Extended Data Figure 4. Comparison and investigation of models.
a, Pair-wise comparison of fine-scale X chromosome structural models by RMSD analysis. Each pixel represents an RMSD value for a pair-wise comparison of two models. Lighter pixels indicate structures of higher similarity (low RMSD). Diagonal elements have been excluded. The order of 200 models in each panel was determined by hierarchical clustering of the RMSD values. Numbers shown are the mean RMSD values and the standard deviations for all the comparisons for each cell calculated by comparing the Hi-C contact particles. b, Cell-to-cell comparison of 200 fine-scale X chromosome structural models by RMSD analysis. Each pixel represents an RMSD value for a pair-wise comparison of two models. c, Fine-scale X chromosome structures calculated from cell-1 and cell-3 datasets, and a structure from the combined dataset. Colours indicate chromosomal positions as shown. Scale bar, 1 μm. d, Typical structure calculated using a randomised dataset, where the interacting points for cell-1 have been shuffled with a pairing probability proportional to one over the square root of the sequence separation. Colours and scale as shown in c. e, Distribution of measurements of depth from the surface for five loci P1 - P5 (Fig. 3e) in 1200 X chromosome models (200 fine-scale models for each of the six cells). Whiskers on box plots define 10th and 90th percentiles and the outliers are shown as individual dots.

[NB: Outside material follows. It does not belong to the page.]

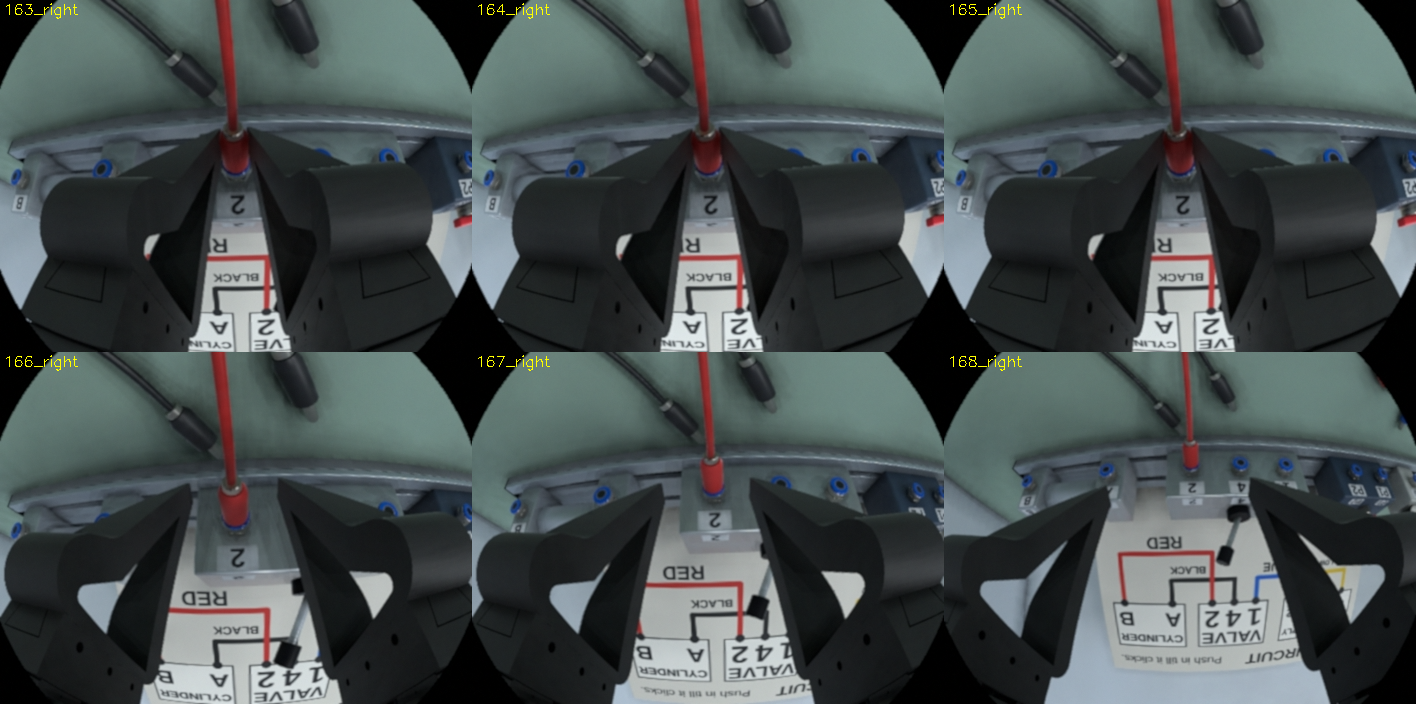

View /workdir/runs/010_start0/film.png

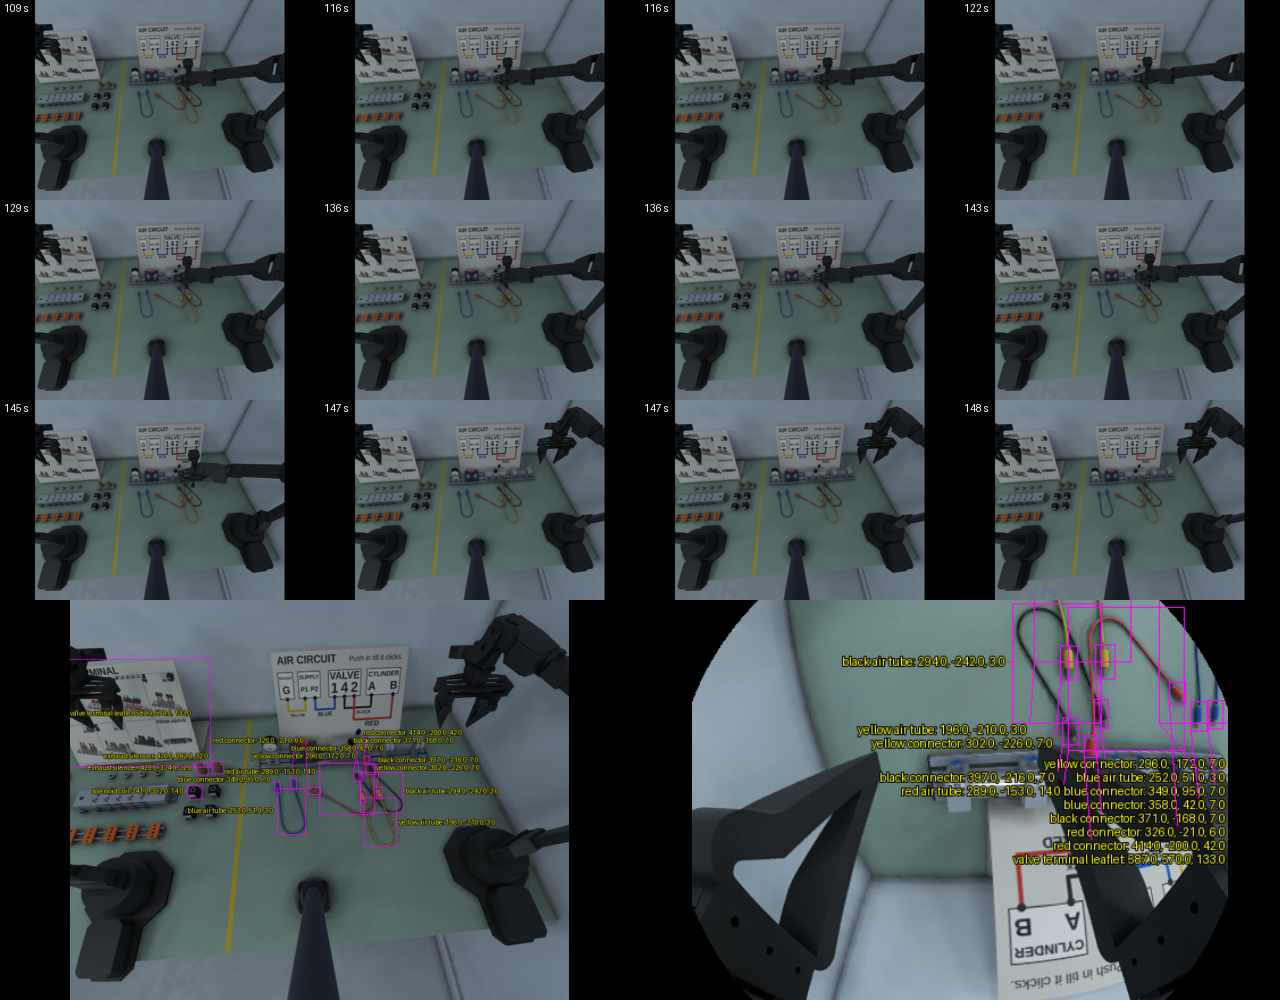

Extended Data Figure 5. Epigenomic landscape of chromosomes
a, Intra-domain contact enrichment for each quartile of trans-chromosomal contacting domains. b, Same as a but subtracting the mean quartile enrichment in each genomic distance emphasizing the differences shown in a. c, Using the same sets as in a but plotting the enrichment of inter-domain contacts within the same chromosome. d, Same as c but subtracting the mean quartile enrichment in each genomic distance. e, Percentage of cells in which high and low H3K4me3 enriched domains are trans-interacting. For each cell the domains with top 10th percentile trans intensity were defined as trans-interacting in that cell. We then counted for each domain the fraction of cells in which that domain was trans-interacting. Shown are the distributions of these fractions for H3K4me3 enriched and non-enriched domains (the top and bottom 25th percentiles, respectively). f, Distribution of the average LaminB1-DamID enrichment in chromosomal domains, color coded according to the enrichment value. g, Domains plotted according to their number of trans- and cis-chromosomal (but excluding intra-domain) contacts, color-coded as in f. The domain LaminB1-DamID enrichment and H3K4me3 peak density are highly anti-correlated (Spearman’s correlation = −0.73). h, Intra-domain contact enrichment for high vs. low quartile of domains stratified by their mean LaminB1-DamID enrichment. Error bars indicate 95% confidence intervals. i, Using the same sets as in h but plotting the enrichment of inter-domain contacts within the same chromosome. Error bars as in h. j, Lamin-B1 domains show a minor decrease in intra-domain contact intensities that might suggest less compacted domains, and significantly increased cis inter-domain contact, maybe due to lack of trans-chromosomal contacts. Topology of Lamin B1, H3K4me3 and trans-contacts on five-model bundles of low-resolution X chromosome models. Regions of low mapability have been excluded. Scale bar, 1 μm.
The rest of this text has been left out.